The Global Climate Crisis: A child rights crisis

Publication year:

2019

English, French,Spanish

Format:

pdf (3.5 MiB)

Publisher:

ChildFund Alliance,Plan International,Save the Children International,SOS Children's Villages International,Terre des Hommes,WVI, World Vision International

Climate change arguably poses the single greatest challenge to the realisation of children’s rights, and threatens to undercut decades of hard-won progress to improve their lives.

Despite being least responsible for this unfolding crisis, children bear the brunt of the climate-related impacts, while possessing the fewest resources to respond and cope. At its core, climate change represents a shocking abdication of one generation’s responsibility to the next, violating principles of intergenerational equity. Drought, flooding, extreme weather events, rising temperatures, and desertification directly undermine a broad spectrum of children’s rights, from access to food and safe water, to housing, education, freedom from exploitation, violence and abuse, and – too frequently – their right to survive and thrive. Moreover, because resilience to climate change is shaped by broader socio-economic factors, such as gender inequality and poverty, the situation is particularly fraught for marginalised girls and other highly-vulnerable groups of children, compounding the multiple hardships that they face.

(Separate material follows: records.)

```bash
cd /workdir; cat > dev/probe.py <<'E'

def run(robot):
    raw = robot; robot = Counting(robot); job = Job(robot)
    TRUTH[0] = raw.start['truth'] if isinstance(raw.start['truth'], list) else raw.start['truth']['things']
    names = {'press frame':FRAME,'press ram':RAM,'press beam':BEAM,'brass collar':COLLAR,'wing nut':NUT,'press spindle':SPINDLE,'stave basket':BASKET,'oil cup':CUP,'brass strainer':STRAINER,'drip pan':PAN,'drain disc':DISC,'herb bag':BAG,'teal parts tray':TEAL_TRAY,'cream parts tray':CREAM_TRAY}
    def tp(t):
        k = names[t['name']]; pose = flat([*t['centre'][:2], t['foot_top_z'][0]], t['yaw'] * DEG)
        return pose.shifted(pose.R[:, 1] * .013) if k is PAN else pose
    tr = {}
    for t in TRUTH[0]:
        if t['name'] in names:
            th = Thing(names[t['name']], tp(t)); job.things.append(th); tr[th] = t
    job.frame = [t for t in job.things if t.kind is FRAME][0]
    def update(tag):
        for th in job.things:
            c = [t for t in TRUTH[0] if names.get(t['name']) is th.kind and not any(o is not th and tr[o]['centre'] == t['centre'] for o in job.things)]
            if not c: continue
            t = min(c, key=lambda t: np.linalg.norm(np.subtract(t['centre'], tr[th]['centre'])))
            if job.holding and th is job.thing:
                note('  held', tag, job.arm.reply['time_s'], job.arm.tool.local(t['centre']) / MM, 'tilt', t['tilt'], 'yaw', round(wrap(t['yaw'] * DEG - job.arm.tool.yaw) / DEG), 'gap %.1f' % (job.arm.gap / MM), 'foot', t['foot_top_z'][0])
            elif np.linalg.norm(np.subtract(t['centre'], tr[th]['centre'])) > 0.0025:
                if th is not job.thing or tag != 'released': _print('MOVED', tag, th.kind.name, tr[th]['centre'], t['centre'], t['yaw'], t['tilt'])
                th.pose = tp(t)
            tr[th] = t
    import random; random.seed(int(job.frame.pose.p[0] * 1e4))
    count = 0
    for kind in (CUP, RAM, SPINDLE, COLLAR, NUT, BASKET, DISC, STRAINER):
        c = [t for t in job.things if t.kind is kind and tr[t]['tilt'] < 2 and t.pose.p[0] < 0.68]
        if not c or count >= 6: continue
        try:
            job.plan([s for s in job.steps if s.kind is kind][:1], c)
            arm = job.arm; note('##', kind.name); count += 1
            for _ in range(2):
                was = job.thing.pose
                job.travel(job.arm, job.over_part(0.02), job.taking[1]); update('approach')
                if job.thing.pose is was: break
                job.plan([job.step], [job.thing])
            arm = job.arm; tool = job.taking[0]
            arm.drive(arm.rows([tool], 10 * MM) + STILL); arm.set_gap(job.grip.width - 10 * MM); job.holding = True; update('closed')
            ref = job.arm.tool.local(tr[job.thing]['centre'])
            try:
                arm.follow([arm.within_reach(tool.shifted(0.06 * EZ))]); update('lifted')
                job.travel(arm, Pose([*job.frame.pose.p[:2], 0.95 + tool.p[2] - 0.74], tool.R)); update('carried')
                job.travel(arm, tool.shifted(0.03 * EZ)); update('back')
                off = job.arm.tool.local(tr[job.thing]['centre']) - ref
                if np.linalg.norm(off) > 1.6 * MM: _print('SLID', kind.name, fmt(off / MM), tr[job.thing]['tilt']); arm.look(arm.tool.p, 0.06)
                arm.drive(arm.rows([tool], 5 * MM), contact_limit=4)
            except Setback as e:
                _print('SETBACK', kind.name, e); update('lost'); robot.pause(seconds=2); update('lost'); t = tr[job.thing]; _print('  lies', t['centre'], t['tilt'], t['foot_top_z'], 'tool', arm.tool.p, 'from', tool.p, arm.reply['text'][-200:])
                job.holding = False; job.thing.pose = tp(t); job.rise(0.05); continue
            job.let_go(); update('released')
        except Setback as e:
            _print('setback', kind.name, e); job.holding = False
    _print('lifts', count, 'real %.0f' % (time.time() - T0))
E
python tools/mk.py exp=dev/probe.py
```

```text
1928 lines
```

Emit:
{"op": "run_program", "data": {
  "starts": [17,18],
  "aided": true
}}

Tackling climate change demands urgent attention to equity, across borders and generations. The countries that have contributed least to the accumulation of greenhouse gases in the atmosphere tend to be the most vulnerable and to have limited capacity for adaptation. Because they also tend to have proportionately large and rapidly-growing child populations, their vulnerability to climate change puts ever-greater numbers of children at risk.

Despite the catastrophic implications for children’s rights posed by climate change, as well as the growing global movement of children and youth calling for ambitious climate action, recognition of children’s rights barely feature in key international, regional and national decision-making frameworks related to climate change, including the Paris Agreement and workstreams under the UN Framework Convention on Climate Change (UNFCCC), as well as the SDGs. This oversight is a violation of the guiding principles of the UN Convention on the Rights of the Child (UN CRC), notably that the best interest of the child – as well as their right to be heard – should be primary considerations in any decision that affects them.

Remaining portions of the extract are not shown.